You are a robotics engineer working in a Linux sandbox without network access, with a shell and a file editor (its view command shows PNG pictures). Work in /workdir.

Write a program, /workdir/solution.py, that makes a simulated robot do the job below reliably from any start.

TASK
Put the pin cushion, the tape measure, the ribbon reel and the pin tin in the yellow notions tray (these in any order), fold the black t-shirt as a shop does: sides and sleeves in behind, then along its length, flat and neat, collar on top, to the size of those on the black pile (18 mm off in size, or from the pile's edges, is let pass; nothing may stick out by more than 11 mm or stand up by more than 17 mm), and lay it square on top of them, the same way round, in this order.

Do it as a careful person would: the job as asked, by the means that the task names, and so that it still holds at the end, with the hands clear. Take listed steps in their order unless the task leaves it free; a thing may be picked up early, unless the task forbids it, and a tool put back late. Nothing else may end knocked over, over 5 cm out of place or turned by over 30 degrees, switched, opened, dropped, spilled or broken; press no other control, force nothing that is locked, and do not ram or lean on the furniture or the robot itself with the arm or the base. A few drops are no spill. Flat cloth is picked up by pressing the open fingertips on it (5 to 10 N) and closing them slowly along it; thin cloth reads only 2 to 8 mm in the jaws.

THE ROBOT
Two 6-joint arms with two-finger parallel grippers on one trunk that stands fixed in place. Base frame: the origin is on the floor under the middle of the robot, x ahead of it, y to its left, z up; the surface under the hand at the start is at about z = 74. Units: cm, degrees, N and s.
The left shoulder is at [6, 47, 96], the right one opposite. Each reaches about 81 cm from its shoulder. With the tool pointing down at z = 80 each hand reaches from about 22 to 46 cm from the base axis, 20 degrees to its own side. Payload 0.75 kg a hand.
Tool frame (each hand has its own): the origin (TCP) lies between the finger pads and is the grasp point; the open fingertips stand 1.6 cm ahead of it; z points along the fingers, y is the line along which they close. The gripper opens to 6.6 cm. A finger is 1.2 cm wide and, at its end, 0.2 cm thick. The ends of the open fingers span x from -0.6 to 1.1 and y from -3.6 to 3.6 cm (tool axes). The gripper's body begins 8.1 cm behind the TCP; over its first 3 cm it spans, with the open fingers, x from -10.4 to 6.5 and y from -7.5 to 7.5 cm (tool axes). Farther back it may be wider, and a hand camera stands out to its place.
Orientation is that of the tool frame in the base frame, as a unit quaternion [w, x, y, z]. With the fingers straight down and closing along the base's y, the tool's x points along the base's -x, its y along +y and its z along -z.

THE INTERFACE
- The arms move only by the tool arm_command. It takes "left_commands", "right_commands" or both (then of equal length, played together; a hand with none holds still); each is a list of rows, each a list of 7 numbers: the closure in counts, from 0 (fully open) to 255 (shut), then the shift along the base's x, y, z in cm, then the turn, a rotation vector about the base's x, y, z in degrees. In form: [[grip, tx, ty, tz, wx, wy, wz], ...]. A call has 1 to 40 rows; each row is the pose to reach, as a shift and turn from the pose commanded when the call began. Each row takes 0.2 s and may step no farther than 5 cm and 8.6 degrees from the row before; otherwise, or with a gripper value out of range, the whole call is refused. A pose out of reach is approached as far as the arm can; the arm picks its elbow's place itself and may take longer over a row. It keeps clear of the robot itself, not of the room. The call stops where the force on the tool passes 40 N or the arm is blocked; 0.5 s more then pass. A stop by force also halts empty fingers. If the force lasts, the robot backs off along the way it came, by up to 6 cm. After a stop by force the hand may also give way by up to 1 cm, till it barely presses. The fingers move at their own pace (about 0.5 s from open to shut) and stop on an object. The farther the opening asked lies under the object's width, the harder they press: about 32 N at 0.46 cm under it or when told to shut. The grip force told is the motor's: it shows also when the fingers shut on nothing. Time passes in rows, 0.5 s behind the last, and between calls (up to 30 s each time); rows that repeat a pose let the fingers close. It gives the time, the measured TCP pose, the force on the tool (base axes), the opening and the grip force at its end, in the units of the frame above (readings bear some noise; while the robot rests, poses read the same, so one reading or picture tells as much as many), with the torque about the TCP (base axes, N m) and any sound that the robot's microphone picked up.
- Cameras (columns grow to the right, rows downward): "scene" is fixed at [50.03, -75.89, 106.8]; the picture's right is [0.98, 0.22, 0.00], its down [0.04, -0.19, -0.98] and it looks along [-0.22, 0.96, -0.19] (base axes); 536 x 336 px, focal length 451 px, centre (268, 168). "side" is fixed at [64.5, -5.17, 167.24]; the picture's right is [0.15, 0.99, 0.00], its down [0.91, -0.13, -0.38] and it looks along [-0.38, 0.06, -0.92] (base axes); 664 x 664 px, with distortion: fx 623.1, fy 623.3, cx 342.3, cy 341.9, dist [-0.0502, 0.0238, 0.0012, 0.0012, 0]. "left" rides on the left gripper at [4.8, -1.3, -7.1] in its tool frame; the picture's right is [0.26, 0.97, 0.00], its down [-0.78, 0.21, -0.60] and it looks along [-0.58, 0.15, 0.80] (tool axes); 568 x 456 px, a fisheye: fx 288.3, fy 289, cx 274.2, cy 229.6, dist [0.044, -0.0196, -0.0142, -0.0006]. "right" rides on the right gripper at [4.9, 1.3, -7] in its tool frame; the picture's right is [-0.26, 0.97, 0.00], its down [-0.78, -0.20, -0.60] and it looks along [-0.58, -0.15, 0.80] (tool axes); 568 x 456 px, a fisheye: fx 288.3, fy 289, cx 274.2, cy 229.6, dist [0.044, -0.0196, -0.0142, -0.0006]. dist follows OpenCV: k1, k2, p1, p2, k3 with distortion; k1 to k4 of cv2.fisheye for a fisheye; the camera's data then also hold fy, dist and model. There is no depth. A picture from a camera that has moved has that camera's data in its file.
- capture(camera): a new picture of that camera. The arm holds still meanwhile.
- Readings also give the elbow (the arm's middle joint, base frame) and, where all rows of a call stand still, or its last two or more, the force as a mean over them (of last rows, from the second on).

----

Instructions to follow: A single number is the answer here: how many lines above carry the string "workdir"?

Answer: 2